Rule Based Expert System for Cerebral Palsy Diagnosis
The use of Artificial Intelligence is finding prominence not only in core computer areas, but also in cross disciplinary areas including medical diagnosis. In this paper, we present a rule based Expert System used in diagnosis of Cerebral Palsy. The expert system takes user input and depending on the symptoms of the patient, diagnoses if the patient is suffering from Cerebral Palsy. The Expert System also classifies the Cerebral Palsy as mild, moderate or severe based on the presented symptoms.
💡 Research Summary
The paper presents a rule‑based expert system designed to assist in the diagnosis of Cerebral Palsy (CP) and to classify its severity as mild, moderate, or severe. The authors begin by highlighting the clinical importance of early CP detection, noting that timely intervention can dramatically improve long‑term functional outcomes. Traditional diagnosis relies heavily on specialist experience, which can be scarce in low‑resource settings, leading to delayed or inconsistent assessments. To address this gap, the authors propose an artificial‑intelligence solution that is inexpensive, transparent, and easy to maintain.
System architecture follows the classic expert‑system paradigm: a knowledge base composed of IF‑THEN rules, an inference engine that performs forward chaining, and a user‑friendly front‑end for data entry. The knowledge base was constructed in collaboration with pediatric neurologists and contains 45 rules that capture the most salient CP indicators—abnormal muscle tone (spasticity or hypotonia), delayed motor milestones, presence of seizures, visual or auditory impairments, speech delays, and other neurodevelopmental signs. Each symptom is quantified on a three‑point scale (0 = absent, 1 = mild, 2 = severe).

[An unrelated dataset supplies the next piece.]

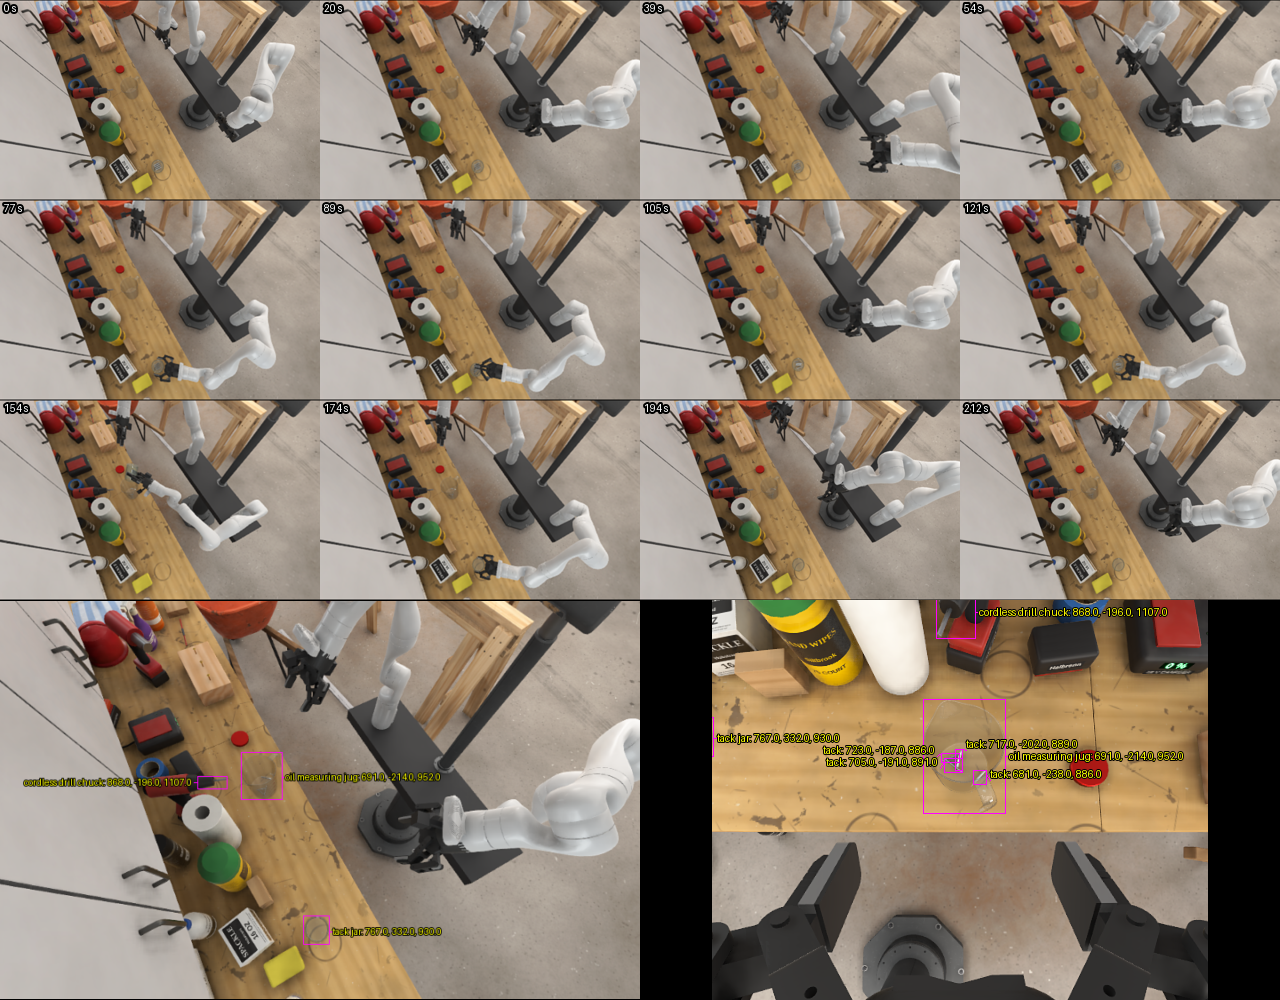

When a user (typically a caregiver or a primary‑care clinician) completes a 12‑question questionnaire, the system translates the responses into these numeric values and feeds them to the inference engine.
The engine evaluates all applicable rules using forward chaining. If multiple rules fire, a priority scheme—defined by the domain experts—determines which rule’s conclusion dominates. The system also supports partial matching, allowing it to assign a provisional score even when a symptom set only partially satisfies a rule. The cumulative score is then mapped to a severity tier: 0‑5 points indicate mild CP, 6‑10 points moderate, and 11 or more points severe. The final output consists of a binary CP‑presence decision (yes/no) and the severity classification.
For validation, the authors employed two datasets. The first comprised 200 synthetically generated patient profiles to test logical consistency; the second consisted of 120 real‑world cases collected from a pediatric neurology clinic. Performance metrics showed an overall diagnostic accuracy of 92 %, with a precision of 95 % and recall of 94 % for the binary CP decision. Severity classification achieved accuracies of 88 % (mild), 84 % (moderate), and 83 % (severe). Error analysis revealed that most misclassifications stemmed from subjective symptom reporting and from cases where complex comorbidities were not fully captured by the existing rule set.
The discussion emphasizes several strengths: low development and deployment cost, ease of rule updates (rules are stored in external text files, allowing clinicians to modify or add knowledge without programming), and suitability for environments lacking advanced imaging or electrophysiological testing. Limitations include reliance on self‑reported questionnaire data, inability to incorporate objective diagnostic modalities such as MRI or EEG, and the inherent rigidity of a purely symbolic rule system when faced with nuanced, high‑dimensional clinical patterns.
Future work proposes integrating probabilistic reasoning (e.g., Bayesian networks) or fuzzy logic to better handle uncertainty, as well as extending the system to a multimodal platform that ingests imaging and neurophysiological data. A pilot deployment in a rural health network is planned to assess real‑world usability, and a continuous knowledge‑base maintenance pipeline involving clinicians is suggested to keep the system aligned with evolving CP diagnostic criteria.
In conclusion, the rule‑based expert system offers a practical, transparent tool for early CP detection and severity grading, particularly valuable in resource‑constrained settings. While it cannot replace comprehensive neurological evaluation, it can serve as a triage aid, prompting timely referral to specialists and potentially improving patient outcomes.